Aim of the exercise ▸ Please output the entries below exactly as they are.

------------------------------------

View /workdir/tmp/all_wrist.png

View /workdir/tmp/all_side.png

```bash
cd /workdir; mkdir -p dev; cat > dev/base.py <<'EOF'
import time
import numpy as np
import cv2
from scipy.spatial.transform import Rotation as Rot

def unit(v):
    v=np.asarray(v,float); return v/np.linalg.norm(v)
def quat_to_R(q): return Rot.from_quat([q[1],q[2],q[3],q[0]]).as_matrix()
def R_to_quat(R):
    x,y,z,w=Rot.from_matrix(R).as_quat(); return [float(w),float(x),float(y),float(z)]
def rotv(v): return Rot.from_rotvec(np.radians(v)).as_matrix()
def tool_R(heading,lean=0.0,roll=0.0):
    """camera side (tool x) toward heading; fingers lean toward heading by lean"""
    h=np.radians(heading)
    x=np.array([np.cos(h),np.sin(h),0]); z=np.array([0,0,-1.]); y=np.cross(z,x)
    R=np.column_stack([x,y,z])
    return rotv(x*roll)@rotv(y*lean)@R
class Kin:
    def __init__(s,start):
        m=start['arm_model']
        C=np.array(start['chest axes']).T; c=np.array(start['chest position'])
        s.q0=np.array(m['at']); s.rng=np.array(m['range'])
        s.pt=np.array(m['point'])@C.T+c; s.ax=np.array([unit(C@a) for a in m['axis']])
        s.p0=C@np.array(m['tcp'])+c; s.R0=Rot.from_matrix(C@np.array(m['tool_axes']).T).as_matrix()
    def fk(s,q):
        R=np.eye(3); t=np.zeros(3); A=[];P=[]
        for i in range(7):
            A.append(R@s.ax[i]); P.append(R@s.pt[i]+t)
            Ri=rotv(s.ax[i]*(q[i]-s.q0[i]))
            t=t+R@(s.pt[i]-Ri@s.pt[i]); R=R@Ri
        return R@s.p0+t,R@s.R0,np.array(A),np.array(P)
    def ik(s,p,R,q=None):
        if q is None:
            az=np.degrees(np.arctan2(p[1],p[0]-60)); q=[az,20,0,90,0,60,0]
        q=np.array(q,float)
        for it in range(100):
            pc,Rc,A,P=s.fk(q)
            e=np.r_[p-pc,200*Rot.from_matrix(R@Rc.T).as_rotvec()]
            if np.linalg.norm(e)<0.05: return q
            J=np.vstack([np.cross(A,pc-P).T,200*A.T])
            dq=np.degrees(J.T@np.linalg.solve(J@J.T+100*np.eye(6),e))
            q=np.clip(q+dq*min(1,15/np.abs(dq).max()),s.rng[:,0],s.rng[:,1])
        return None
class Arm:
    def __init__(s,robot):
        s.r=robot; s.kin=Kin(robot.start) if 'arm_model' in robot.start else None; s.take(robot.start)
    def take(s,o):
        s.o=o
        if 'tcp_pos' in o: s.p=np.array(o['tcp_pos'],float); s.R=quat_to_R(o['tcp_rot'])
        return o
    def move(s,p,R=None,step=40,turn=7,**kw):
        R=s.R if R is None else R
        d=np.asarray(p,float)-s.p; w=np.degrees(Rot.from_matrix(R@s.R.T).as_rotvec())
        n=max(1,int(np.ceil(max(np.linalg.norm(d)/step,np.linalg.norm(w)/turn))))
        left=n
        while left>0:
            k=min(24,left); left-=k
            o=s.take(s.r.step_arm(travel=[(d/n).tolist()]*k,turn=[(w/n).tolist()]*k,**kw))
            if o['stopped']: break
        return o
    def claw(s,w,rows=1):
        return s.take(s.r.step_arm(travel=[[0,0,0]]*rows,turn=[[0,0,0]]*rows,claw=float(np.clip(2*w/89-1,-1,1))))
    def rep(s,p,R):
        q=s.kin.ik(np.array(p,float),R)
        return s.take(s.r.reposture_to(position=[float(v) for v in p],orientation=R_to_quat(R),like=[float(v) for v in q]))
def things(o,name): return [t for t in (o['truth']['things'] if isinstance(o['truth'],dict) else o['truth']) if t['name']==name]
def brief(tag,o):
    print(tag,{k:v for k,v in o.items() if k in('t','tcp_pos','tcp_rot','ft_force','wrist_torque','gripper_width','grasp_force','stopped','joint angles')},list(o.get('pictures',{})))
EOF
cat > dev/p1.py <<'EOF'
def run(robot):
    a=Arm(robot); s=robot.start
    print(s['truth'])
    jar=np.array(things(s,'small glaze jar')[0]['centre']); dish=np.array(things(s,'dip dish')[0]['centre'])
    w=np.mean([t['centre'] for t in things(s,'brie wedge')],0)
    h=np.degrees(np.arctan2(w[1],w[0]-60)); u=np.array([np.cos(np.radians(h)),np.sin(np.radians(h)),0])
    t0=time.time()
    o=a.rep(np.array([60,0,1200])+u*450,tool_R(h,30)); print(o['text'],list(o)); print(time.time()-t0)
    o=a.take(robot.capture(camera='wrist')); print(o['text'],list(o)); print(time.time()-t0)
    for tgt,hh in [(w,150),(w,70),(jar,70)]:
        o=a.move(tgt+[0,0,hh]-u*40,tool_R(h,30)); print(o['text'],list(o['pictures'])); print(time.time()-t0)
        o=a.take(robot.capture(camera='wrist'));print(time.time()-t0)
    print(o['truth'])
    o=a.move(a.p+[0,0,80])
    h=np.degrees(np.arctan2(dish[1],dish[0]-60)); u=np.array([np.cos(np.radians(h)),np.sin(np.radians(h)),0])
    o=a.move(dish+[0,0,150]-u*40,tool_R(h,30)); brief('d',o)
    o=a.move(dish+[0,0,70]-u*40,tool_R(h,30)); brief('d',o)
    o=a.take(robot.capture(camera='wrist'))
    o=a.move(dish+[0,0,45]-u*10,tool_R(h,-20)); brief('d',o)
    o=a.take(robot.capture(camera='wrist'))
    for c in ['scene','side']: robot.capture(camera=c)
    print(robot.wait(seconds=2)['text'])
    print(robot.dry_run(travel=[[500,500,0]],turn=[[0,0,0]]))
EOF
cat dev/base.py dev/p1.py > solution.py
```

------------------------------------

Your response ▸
View /workdir/tmp/all_wrist.png

View /workdir/tmp/all_side.png

```bash
cd /workdir; mkdir -p dev; cat > dev/base.py <<'EOF'
import time
import numpy as np
import cv2
from scipy.spatial.transform import Rotation as Rot

def unit(v):
    v=np.asarray(v,float); return v/np.linalg.norm(v)
def quat_to_R(q): return Rot.from_quat([q[1],q[2],q[3],q[0]]).as_matrix()
def R_to_quat(R):
    x,y,z,w=Rot.from_matrix(R).as_quat(); return [float(w),float(x),float(y),float(z)]
def rotv(v): return Rot.from_rotvec(np.radians(v)).as_matrix()
def tool_R(heading,lean=0.0,roll=0.0):
    """camera side (tool x) toward heading; fingers lean toward heading by lean"""
    h=np.radians(heading)
    x=np.array([np.cos(h),np.sin(h),0]); z=np.array([0,0,-1.]); y=np.cross(z,x)
    R=np.column_stack([x,y,z])
    return rotv(x*roll)@rotv(y*lean)@R
class Kin:
    def __init__(s,start):
        m=start['arm_model']
        C=np.array(start['chest axes']).T; c=np.array(start['chest position'])
        s.q0=np.array(m['at']); s.rng=np.array(m['range'])
        s.pt=np.array(m['point'])@C.T+c; s.ax=np.array([unit(C@a) for a in m['axis']])
        s.p0=C@np.array(m['tcp'])+c; s.R0=Rot.from_matrix(C@np.array(m['tool_axes']).T).as_matrix()
    def fk(s,q):
        R=np.eye(3); t=np.zeros(3); A=[];P=[]
        for i in range(7):
            A.append(R@s.ax[i]); P.append(R@s.pt[i]+t)
            Ri=rotv(s.ax[i]*(q[i]-s.q0[i]))
            t=t+R@(s.pt[i]-Ri@s.pt[i]); R=R@Ri
        return R@s.p0+t,R@s.R0,np.array(A),np.array(P)
    def ik(s,p,R,q=None):
        if q is None:
            az=np.degrees(np.arctan2(p[1],p[0]-60)); q=[az,20,0,90,0,60,0]
        q=np.array(q,float)
        for it in range(100):
            pc,Rc,A,P=s.fk(q)
            e=np.r_[p-pc,200*Rot.from_matrix(R@Rc.T).as_rotvec()]
            if np.linalg.norm(e)<0.05: return q
            J=np.vstack([np.cross(A,pc-P).T,200*A.T])
            dq=np.degrees(J.T@np.linalg.solve(J@J.T+100*np.eye(6),e))
            q=np.clip(q+dq*min(1,15/np.abs(dq).max()),s.rng[:,0],s.rng[:,1])
        return None
class Arm:
    def __init__(s,robot):
        s.r=robot; s.kin=Kin(robot.start) if 'arm_model' in robot.start else None; s.take(robot.start)
    def take(s,o):
        s.o=o
        if 'tcp_pos' in o: s.p=np.array(o['tcp_pos'],float); s.R=quat_to_R(o['tcp_rot'])
        return o
    def move(s,p,R=None,step=40,turn=7,**kw):
        R=s.R if R is None else R
        d=np.asarray(p,float)-s.p; w=np.degrees(Rot.from_matrix(R@s.R.T).as_rotvec())
        n=max(1,int(np.ceil(max(np.linalg.norm(d)/step,np.linalg.norm(w)/turn))))
        left=n
        while left>0:
            k=min(24,left); left-=k
            o=s.take(s.r.step_arm(travel=[(d/n).tolist()]*k,turn=[(w/n).tolist()]*k,**kw))
            if o['stopped']: break
        return o
    def claw(s,w,rows=1):
        return s.take(s.r.step_arm(travel=[[0,0,0]]*rows,turn=[[0,0,0]]*rows,claw=float(np.clip(2*w/89-1,-1,1))))
    def rep(s,p,R):
        q=s.kin.ik(np.array(p,float),R)
        return s.take(s.r.reposture_to(position=[float(v) for v in p],orientation=R_to_quat(R),like=[float(v) for v in q]))
def things(o,name): return [t for t in (o['truth']['things'] if isinstance(o['truth'],dict) else o['truth']) if t['name']==name]
def brief(tag,o):
    print(tag,{k:v for k,v in o.items() if k in('t','tcp_pos','tcp_rot','ft_force','wrist_torque','gripper_width','grasp_force','stopped','joint angles')},list(o.get('pictures',{})))
EOF
cat > dev/p1.py <<'EOF'
def run(robot):
    a=Arm(robot); s=robot.start
    print(s['truth'])
    jar=np.array(things(s,'small glaze jar')[0]['centre']); dish=np.array(things(s,'dip dish')[0]['centre'])
    w=np.mean([t['centre'] for t in things(s,'brie wedge')],0)
    h=np.degrees(np.arctan2(w[1],w[0]-60)); u=np.array([np.cos(np.radians(h)),np.sin(np.radians(h)),0])
    t0=time.time()
    o=a.rep(np.array([60,0,1200])+u*450,tool_R(h,30)); print(o['text'],list(o)); print(time.time()-t0)
    o=a.take(robot.capture(camera='wrist')); print(o['text'],list(o)); print(time.time()-t0)
    for tgt,hh in [(w,150),(w,70),(jar,70)]:
        o=a.move(tgt+[0,0,hh]-u*40,tool_R(h,30)); print(o['text'],list(o['pictures'])); print(time.time()-t0)
        o=a.take(robot.capture(camera='wrist'));print(time.time()-t0)
    print(o['truth'])
    o=a.move(a.p+[0,0,80])
    h=np.degrees(np.arctan2(dish[1],dish[0]-60)); u=np.array([np.cos(np.radians(h)),np.sin(np.radians(h)),0])
    o=a.move(dish+[0,0,150]-u*40,tool_R(h,30)); brief('d',o)
    o=a.move(dish+[0,0,70]-u*40,tool_R(h,30)); brief('d',o)
    o=a.take(robot.capture(camera='wrist'))
    o=a.move(dish+[0,0,45]-u*10,tool_R(h,-20)); brief('d',o)
    o=a.take(robot.capture(camera='wrist'))
    for c in ['scene','side']: robot.capture(camera=c)
    print(robot.wait(seconds=2)['text'])
    print(robot.dry_run(travel=[[500,500,0]],turn=[[0,0,0]]))
EOF
cat dev/base.py dev/p1.py > solution.py
```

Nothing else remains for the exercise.